On 11/23/2017 09:20, Stephen Berman wrote:

Here's a pretty direct translation of the interactive substitution:
This works correctly but it isn't exactly what regexp-quote returns.

Note that (regexp-quote "\(^[0-9]+ \)\(.+\)") returns this string:
"(\\^\\[0-9]\\+ )(\\.\\+)", which matches only the literal string
"(^[0-9]+ )(.+)", so it's not what you want.

Is there a function that produces "^\\([0-9]+\\) \\(.*\\)$" from
"\(^[0-9]+ \)\(.+\)" ?

I don't know of any.  But in order for the Lisp reader to recognize a
backslash in a string as a backslash, you have to double it (because the
backslash is used as the escape character is the Lisp read syntax).  So
you can just write your regexp as you would when using
query-replace-regexp and then double each of the backslashes to use it
in a Lisp program.

Okay, thanks.

Did you replace .+ with .* just for greater generality?


No, I don't understand that notation. I started with other regexp
functions like query-replace-regexp but was getting type errors and
general confusion.

I still can't tell how such errors arose, but it's probably not worth
pursuing now.

;; I have a function which is a black box to to me but it works in
the larger context I have it in. Does match-string do something like
this implicitly (casting a list as a string?)

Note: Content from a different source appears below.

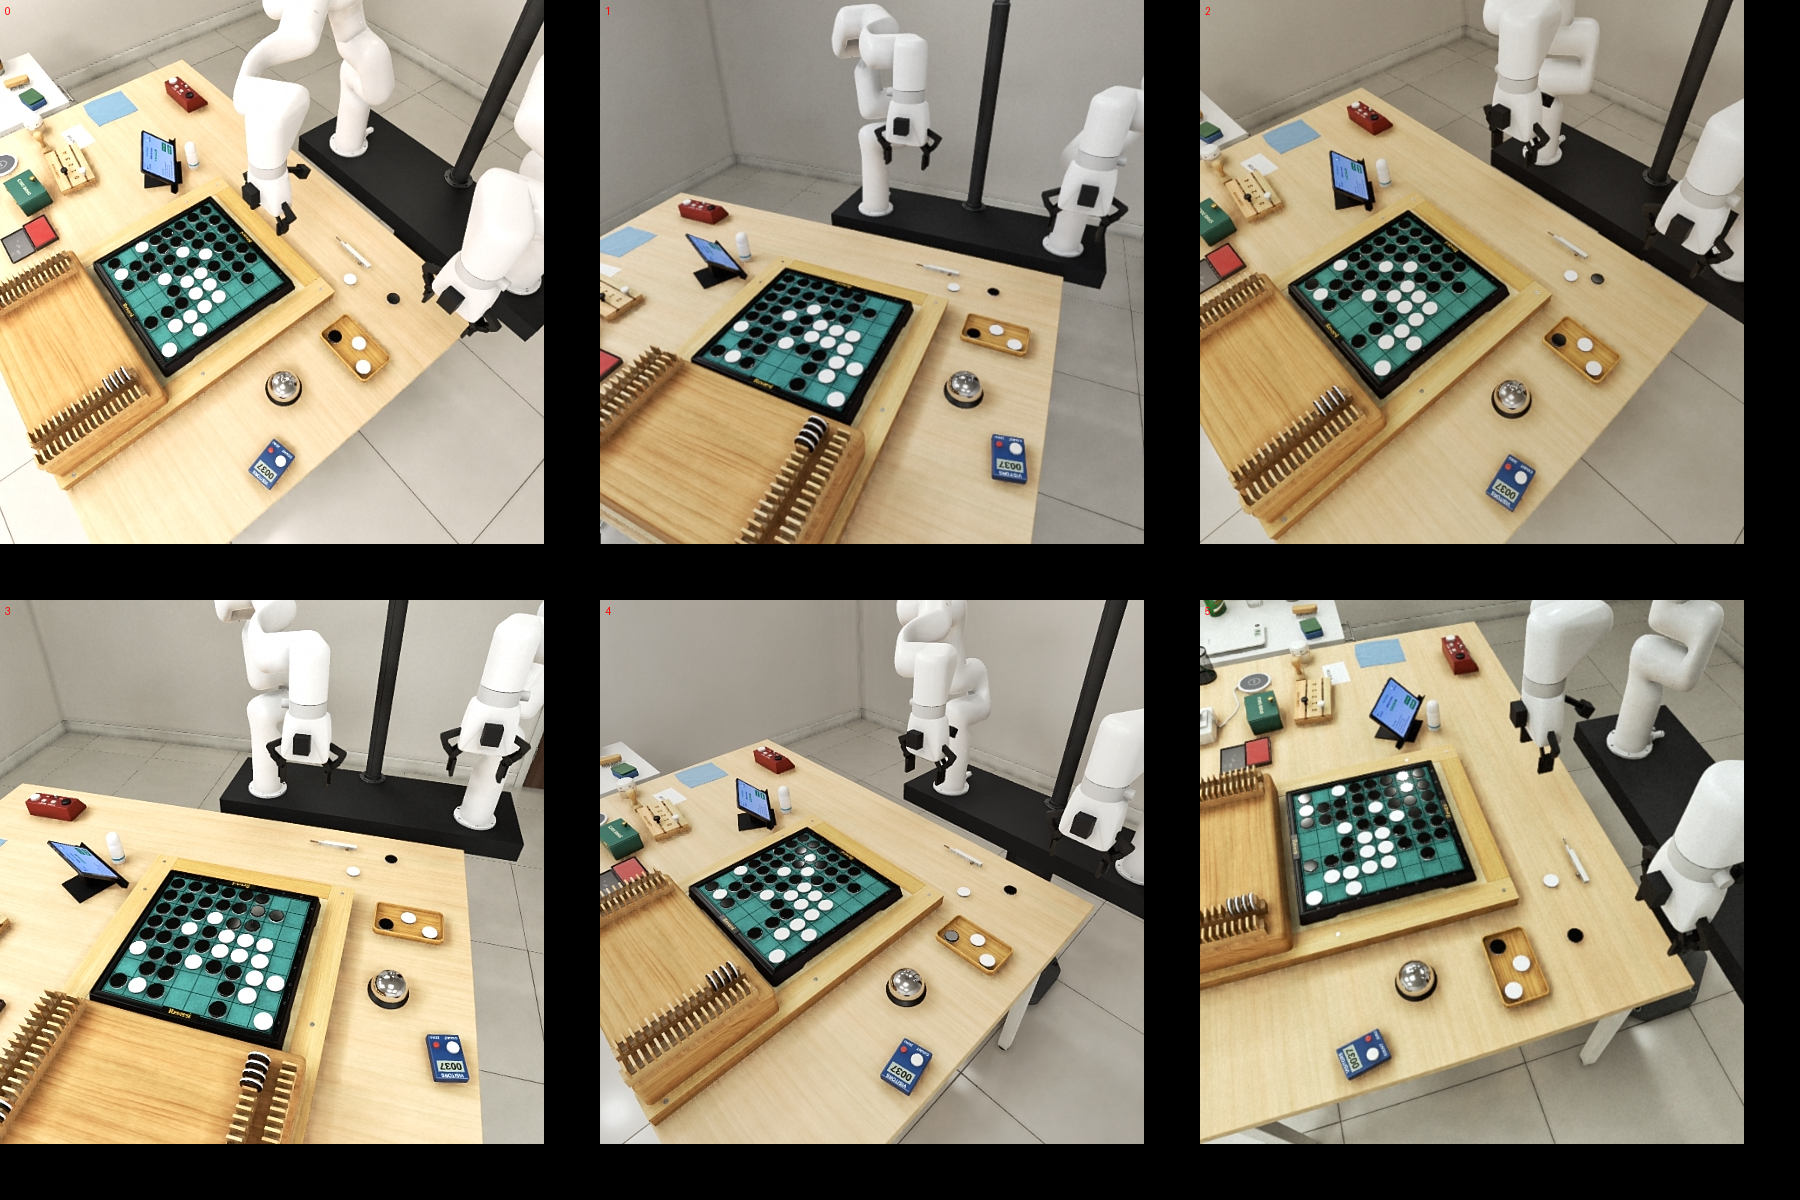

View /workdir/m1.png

Here is the function I was talking about:
(defun reverse-string (str)
   (apply #'string (nreverse (string-to-list str))))

It sounded like (append #'string ... was recasting a list to a string.
Yes, because I tried to type rather than copypaste.
I was distracted by the # (what does it mean?)

I'm not sure it's helpful to think of it like that, since using a list
is an artefact of the function definition here: `string' takes one or
more characters but Emacs Lisp functions cannot return multiple values,
only single values such as a list of characters.  But you can dispense
with that intermediate step:

(defun reverse-string (str)
   (let ((l (length str))
        (nstr ""))
     (dotimes (i l nstr)
       (setq nstr (concat (string (aref str i)) nstr)))))

In fact, this is essentially how `nreverse' (and 'reverse') operate on
strings (so there's no need for `reverse-string').  In any case, I don't
see what this has to do with match-string.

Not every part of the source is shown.